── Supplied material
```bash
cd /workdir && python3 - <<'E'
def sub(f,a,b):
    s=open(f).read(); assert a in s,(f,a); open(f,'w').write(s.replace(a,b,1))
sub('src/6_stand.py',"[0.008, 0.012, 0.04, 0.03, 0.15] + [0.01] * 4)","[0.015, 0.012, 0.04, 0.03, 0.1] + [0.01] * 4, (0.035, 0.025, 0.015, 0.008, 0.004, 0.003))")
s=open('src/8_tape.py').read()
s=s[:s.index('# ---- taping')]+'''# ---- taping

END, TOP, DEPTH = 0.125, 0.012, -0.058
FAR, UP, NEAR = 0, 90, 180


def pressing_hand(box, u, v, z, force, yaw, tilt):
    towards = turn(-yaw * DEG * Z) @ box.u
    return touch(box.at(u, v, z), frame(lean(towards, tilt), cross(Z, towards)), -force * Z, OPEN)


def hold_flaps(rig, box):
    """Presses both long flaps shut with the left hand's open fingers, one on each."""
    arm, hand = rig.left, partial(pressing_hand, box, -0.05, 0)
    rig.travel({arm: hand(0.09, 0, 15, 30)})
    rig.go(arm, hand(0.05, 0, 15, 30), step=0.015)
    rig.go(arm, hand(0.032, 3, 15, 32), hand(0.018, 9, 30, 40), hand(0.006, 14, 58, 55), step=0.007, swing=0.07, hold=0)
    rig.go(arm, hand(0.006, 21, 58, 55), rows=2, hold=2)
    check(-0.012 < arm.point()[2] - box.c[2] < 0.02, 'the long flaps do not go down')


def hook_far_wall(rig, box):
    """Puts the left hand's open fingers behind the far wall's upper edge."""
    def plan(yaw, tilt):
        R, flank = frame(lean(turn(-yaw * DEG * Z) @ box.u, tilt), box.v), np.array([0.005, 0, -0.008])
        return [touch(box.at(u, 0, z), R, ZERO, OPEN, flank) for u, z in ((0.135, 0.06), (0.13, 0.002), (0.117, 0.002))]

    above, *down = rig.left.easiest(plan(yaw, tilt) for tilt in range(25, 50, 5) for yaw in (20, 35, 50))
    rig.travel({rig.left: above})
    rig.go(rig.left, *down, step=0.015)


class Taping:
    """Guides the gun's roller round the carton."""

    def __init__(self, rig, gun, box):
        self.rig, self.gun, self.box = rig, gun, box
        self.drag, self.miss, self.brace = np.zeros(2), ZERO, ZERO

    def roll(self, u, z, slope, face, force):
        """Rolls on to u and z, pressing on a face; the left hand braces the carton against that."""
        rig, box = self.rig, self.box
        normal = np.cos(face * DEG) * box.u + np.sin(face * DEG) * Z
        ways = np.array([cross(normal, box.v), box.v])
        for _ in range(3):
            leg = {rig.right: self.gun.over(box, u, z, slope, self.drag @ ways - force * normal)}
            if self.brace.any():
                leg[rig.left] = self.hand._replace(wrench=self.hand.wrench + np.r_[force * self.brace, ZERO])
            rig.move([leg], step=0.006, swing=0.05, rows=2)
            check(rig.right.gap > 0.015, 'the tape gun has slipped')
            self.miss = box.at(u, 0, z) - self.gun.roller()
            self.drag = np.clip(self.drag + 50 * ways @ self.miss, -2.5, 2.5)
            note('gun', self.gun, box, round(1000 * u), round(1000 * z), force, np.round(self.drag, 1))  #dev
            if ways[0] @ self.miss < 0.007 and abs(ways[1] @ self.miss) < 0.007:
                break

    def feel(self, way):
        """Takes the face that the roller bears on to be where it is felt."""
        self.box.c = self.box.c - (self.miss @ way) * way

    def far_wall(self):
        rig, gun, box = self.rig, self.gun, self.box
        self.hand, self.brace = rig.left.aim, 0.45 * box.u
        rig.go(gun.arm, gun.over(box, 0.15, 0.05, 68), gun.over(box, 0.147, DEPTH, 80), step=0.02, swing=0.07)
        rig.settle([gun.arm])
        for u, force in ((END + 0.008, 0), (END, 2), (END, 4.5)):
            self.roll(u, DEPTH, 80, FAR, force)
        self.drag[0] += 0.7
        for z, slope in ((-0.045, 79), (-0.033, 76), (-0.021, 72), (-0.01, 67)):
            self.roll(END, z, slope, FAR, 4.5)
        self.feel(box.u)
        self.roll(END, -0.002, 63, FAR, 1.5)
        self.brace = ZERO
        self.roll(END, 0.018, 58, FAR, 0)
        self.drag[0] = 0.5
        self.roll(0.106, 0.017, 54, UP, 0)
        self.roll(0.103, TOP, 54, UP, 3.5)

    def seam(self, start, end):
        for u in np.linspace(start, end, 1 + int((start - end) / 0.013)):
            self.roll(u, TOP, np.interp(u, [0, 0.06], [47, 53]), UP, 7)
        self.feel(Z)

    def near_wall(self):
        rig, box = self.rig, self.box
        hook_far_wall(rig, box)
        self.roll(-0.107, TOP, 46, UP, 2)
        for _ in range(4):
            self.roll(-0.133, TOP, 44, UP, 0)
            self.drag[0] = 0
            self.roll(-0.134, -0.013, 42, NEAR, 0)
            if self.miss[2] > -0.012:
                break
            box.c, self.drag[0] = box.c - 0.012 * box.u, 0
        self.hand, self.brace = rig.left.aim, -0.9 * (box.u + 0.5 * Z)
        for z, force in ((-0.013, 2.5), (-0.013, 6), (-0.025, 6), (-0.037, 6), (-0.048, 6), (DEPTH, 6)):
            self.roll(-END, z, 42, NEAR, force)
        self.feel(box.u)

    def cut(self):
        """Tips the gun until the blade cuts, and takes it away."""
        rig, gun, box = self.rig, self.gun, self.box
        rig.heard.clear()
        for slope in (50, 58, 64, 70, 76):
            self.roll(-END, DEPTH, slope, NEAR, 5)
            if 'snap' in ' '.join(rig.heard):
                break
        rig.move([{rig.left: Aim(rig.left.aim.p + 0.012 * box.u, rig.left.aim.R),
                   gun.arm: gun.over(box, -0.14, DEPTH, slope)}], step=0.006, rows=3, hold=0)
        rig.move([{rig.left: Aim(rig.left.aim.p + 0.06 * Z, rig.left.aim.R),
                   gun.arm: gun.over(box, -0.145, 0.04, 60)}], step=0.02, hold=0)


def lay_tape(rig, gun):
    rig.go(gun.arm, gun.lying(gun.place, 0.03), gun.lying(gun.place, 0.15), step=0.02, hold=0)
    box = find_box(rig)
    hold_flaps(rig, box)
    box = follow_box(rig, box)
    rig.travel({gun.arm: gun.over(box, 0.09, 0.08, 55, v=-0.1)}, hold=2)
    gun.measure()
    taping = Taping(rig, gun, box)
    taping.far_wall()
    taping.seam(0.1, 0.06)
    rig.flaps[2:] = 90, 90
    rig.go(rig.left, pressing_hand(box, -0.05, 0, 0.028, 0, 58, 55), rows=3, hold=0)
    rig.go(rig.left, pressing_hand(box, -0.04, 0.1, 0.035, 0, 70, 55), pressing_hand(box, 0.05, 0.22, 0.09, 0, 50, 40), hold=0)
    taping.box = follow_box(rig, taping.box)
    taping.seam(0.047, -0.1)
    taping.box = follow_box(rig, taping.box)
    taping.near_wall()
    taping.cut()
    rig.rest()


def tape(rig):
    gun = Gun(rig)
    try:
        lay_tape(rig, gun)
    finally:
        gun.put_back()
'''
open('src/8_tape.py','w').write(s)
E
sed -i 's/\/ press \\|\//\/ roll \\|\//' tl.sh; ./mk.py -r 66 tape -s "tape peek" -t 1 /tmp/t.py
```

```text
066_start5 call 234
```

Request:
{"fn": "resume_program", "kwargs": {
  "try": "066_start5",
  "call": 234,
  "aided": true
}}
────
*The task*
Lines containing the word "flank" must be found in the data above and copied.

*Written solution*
        R, flank = frame(lean(turn(-yaw * DEG * Z) @ box.u, tilt), box.v), np.array([0.005, 0, -0.008])
        return [touch(box.at(u, 0, z), R, ZERO, OPEN, flank) for u, z in ((0.135, 0.06), (0.13, 0.002), (0.117, 0.002))]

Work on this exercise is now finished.